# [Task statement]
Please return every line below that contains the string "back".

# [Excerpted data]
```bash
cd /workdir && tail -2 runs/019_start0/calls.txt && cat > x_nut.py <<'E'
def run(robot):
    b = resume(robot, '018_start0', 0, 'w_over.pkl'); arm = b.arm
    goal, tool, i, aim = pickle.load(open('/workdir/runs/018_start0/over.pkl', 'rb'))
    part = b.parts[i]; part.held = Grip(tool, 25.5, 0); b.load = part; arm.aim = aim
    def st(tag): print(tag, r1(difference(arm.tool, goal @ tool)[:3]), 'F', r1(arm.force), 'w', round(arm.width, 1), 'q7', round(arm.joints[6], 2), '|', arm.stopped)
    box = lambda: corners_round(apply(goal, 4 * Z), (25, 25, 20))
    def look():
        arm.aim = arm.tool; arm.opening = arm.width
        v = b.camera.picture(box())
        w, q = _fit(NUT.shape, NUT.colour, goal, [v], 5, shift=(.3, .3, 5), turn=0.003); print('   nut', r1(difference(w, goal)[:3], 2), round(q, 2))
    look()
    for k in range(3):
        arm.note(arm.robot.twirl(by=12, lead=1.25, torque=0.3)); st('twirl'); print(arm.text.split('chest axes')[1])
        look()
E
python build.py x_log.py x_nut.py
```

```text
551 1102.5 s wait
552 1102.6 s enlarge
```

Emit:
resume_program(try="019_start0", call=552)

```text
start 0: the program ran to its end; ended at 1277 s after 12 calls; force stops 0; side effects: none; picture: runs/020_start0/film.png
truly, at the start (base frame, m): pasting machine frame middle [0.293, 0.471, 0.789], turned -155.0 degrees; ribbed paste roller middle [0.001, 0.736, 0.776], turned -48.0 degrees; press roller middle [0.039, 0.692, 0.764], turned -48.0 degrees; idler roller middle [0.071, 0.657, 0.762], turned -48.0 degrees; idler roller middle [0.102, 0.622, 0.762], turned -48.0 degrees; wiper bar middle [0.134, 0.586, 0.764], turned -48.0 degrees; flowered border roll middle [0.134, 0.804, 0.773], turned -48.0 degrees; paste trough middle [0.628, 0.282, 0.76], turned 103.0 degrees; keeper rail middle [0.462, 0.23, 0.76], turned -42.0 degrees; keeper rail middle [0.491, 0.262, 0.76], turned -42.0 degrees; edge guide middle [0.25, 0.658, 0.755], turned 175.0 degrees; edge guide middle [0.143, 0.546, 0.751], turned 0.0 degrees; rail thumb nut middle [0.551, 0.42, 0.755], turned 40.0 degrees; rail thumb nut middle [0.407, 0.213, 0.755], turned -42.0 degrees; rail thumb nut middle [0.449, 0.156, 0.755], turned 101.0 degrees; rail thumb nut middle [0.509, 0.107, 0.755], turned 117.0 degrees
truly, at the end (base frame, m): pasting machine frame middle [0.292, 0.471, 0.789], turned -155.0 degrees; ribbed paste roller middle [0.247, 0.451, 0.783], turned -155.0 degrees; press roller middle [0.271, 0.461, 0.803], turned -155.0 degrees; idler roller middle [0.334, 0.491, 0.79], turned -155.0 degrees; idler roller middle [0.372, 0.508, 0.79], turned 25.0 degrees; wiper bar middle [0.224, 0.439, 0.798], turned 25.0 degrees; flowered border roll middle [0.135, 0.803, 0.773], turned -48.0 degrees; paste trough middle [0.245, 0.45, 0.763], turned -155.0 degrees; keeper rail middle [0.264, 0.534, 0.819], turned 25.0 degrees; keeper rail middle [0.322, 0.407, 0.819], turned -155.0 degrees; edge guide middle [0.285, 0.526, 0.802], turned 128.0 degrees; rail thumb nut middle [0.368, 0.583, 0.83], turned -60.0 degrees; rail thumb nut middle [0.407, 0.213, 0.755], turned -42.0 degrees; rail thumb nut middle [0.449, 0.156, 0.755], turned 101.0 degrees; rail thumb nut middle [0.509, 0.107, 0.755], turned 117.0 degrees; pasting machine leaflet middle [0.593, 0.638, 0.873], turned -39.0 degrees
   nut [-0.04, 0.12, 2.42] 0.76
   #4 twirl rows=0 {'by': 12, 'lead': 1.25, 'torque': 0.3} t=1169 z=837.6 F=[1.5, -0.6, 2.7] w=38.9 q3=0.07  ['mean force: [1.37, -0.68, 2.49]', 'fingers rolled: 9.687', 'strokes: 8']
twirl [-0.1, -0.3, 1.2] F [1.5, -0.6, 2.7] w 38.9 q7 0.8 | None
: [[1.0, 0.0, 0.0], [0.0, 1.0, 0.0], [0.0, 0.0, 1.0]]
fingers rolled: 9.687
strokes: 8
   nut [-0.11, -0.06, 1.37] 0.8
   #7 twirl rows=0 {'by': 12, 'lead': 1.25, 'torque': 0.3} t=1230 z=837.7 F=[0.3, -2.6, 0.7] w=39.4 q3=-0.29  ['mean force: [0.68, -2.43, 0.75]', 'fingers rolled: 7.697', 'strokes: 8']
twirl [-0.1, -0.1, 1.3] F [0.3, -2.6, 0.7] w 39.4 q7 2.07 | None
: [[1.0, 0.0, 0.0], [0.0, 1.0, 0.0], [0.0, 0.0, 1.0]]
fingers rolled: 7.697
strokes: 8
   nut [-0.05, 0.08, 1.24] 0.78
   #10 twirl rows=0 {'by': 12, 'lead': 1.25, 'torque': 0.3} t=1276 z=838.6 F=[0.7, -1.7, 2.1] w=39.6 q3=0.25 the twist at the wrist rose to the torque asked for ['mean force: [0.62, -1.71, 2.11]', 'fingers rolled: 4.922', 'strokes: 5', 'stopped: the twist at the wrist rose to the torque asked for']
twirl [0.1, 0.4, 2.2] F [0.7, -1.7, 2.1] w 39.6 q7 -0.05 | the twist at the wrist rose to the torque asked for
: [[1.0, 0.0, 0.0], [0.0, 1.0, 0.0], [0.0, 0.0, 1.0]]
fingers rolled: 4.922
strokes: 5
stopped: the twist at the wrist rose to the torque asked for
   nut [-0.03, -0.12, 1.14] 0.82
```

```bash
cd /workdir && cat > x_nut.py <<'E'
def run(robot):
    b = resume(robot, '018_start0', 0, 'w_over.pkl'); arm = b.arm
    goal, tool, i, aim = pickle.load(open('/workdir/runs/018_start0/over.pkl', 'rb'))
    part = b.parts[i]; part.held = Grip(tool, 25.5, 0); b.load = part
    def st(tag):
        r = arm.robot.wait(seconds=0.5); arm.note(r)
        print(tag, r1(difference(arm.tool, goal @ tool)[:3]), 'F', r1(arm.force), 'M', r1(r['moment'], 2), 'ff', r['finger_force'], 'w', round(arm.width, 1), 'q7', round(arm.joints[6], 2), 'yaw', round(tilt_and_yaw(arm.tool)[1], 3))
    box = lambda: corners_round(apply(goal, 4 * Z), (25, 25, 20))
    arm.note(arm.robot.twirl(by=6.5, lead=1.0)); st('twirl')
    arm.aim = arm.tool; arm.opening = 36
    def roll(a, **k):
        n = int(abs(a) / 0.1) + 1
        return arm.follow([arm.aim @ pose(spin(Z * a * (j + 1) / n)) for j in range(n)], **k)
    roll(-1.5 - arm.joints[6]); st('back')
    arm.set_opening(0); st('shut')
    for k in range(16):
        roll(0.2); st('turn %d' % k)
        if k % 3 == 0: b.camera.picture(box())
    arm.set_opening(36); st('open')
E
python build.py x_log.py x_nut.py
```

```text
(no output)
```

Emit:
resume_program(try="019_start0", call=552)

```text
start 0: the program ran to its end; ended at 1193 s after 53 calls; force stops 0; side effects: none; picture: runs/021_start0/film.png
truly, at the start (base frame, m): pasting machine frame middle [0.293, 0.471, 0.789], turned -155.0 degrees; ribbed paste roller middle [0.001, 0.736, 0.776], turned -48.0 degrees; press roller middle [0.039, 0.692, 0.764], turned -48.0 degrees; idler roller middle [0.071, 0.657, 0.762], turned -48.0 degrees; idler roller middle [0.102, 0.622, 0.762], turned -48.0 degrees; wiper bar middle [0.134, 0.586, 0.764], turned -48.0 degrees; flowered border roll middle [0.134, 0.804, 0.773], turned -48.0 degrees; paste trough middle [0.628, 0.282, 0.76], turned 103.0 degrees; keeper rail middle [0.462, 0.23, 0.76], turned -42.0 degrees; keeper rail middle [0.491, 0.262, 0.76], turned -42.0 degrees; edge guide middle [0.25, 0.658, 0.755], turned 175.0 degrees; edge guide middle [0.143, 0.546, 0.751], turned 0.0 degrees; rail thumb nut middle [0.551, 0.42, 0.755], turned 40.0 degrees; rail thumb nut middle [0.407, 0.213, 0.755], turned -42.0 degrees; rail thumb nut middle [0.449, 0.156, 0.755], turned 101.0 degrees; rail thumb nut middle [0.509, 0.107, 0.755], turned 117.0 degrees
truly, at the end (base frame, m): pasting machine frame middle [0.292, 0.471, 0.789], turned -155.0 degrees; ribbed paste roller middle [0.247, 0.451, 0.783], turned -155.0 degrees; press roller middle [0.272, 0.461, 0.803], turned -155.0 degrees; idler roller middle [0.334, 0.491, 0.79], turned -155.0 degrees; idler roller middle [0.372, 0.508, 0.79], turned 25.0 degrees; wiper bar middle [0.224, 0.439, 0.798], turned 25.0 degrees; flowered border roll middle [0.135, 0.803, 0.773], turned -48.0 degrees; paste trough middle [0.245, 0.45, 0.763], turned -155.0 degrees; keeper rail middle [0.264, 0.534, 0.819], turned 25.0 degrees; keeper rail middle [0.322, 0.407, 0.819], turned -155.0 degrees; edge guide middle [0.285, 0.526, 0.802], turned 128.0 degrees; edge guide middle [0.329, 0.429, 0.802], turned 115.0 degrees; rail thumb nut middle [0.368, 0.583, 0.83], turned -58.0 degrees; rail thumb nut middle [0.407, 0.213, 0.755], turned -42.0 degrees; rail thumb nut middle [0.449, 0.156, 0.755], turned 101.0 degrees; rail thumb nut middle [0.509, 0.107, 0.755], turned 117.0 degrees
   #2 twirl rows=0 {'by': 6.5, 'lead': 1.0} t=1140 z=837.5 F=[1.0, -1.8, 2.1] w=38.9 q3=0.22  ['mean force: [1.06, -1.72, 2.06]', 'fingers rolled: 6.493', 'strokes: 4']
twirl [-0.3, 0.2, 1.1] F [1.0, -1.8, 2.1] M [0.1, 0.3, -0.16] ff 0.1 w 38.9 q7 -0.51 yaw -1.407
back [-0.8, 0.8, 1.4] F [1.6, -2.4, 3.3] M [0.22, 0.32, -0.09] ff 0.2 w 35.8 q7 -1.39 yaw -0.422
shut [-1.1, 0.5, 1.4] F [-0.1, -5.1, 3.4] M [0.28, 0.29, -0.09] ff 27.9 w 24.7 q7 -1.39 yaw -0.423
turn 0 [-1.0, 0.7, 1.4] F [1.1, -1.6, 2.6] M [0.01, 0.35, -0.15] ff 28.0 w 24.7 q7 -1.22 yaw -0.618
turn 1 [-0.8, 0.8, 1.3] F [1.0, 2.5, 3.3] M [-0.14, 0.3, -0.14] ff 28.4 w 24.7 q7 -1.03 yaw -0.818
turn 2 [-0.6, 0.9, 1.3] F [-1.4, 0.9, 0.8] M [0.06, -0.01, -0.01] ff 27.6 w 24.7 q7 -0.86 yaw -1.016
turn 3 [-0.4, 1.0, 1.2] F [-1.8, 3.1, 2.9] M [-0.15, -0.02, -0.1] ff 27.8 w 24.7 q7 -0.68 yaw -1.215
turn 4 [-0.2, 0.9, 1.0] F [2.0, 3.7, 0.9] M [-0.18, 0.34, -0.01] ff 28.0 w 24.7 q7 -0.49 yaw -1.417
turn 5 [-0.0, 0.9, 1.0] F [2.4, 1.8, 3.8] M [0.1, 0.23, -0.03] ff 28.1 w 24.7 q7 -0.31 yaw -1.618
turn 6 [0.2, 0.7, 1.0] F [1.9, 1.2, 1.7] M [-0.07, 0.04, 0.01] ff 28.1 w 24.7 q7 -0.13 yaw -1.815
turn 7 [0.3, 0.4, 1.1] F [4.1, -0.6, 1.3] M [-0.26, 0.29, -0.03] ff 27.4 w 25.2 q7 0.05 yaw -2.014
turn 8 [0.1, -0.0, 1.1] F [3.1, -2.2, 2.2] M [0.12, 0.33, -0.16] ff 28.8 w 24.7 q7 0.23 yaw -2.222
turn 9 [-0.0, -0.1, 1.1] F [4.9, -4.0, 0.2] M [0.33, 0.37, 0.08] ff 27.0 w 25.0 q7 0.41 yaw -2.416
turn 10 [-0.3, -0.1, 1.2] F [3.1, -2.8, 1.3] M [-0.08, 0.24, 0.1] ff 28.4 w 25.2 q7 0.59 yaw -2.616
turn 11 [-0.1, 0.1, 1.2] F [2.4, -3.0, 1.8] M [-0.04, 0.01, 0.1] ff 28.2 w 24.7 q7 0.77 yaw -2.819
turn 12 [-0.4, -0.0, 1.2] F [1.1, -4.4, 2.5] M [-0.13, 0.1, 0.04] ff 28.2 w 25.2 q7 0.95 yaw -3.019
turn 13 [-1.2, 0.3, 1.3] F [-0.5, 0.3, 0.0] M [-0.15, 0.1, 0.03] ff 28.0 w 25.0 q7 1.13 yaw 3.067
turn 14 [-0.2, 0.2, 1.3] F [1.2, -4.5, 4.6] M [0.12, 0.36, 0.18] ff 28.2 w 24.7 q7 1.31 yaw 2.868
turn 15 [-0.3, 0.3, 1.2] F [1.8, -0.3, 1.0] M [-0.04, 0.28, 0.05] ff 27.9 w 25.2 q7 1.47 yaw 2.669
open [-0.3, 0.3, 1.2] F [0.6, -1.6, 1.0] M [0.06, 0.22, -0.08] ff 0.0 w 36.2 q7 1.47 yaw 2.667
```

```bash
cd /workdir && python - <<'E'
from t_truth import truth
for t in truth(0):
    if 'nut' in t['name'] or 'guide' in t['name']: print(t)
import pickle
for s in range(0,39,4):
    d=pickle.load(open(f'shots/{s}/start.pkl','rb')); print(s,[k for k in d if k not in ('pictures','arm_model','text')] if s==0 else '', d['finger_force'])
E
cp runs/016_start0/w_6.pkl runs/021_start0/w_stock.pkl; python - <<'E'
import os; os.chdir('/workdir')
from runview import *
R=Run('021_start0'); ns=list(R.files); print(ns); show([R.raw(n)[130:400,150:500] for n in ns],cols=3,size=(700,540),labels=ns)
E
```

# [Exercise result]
    roll(-1.5 - arm.joints[6]); st('back')
back [-0.8, 0.8, 1.4] F [1.6, -2.4, 3.3] M [0.22, 0.32, -0.09] ff 0.2 w 35.8 q7 -1.39 yaw -0.422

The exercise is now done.